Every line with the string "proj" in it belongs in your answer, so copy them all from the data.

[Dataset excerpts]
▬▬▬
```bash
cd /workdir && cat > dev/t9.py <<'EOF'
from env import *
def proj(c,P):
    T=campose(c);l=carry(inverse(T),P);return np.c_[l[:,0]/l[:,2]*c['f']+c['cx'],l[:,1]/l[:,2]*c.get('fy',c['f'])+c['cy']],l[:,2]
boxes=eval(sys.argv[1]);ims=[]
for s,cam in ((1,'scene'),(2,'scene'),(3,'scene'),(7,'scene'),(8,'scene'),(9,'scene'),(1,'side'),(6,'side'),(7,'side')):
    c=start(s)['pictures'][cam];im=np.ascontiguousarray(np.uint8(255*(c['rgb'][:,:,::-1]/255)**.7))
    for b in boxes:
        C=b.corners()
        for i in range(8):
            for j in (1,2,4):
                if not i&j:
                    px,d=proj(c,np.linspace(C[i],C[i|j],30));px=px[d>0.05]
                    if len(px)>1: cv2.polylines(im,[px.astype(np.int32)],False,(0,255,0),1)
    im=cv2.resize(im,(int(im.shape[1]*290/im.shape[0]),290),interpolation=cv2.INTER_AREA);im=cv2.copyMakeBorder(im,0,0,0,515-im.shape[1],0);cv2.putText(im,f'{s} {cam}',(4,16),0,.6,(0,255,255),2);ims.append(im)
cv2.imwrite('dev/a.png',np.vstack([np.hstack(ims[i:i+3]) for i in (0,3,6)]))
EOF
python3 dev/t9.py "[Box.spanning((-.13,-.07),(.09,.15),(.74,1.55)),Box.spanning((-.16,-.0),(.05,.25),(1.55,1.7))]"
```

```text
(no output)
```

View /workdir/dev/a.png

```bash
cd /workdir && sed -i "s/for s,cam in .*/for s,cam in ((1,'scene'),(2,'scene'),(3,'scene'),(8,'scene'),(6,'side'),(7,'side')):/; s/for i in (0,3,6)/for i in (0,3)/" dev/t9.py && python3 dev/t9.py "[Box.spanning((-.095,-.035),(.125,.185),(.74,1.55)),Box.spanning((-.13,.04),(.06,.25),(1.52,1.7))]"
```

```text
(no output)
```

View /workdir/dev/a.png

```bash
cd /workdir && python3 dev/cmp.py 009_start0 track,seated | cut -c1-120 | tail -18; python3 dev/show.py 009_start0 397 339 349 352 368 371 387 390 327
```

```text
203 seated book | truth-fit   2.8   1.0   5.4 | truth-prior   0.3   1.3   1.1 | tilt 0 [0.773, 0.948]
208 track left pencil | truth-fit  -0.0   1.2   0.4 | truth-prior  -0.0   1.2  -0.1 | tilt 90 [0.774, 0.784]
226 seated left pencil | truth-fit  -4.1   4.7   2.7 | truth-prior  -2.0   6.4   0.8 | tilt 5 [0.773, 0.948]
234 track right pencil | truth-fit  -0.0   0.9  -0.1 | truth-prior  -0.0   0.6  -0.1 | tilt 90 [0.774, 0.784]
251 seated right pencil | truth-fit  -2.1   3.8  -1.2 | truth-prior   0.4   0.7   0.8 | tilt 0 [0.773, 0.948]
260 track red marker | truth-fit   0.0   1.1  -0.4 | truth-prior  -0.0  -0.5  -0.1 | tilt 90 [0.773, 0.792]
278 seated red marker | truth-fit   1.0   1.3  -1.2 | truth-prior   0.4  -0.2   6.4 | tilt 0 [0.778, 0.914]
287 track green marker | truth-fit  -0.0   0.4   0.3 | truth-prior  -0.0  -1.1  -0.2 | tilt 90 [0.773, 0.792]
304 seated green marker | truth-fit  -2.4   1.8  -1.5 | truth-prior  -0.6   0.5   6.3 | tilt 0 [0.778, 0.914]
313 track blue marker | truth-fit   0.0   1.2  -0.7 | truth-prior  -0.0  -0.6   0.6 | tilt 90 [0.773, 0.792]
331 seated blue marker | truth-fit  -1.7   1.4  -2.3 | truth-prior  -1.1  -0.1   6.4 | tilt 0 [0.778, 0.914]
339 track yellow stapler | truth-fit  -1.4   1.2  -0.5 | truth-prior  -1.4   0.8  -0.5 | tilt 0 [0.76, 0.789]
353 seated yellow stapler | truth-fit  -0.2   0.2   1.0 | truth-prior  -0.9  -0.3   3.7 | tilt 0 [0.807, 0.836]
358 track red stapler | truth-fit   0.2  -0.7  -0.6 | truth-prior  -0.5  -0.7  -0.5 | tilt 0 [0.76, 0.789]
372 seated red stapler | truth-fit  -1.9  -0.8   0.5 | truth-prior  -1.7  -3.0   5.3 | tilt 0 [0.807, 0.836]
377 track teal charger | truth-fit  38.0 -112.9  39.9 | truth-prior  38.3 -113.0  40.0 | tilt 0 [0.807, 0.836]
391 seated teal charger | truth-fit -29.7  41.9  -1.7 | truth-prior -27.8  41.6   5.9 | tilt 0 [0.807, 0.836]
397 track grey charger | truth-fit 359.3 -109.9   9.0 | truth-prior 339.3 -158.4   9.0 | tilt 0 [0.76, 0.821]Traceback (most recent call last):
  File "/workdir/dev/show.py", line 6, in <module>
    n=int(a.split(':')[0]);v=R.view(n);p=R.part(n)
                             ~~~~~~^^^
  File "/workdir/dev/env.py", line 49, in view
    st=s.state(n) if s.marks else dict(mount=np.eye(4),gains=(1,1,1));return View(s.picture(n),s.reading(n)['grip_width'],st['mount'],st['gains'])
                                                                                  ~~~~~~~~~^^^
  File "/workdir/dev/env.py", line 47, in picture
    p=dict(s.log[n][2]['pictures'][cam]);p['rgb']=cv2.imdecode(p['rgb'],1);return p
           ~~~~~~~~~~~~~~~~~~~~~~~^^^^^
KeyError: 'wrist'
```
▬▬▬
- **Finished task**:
def proj(c,P):
                    px,d=proj(c,np.linspace(C[i],C[i|j],30));px=px[d>0.05]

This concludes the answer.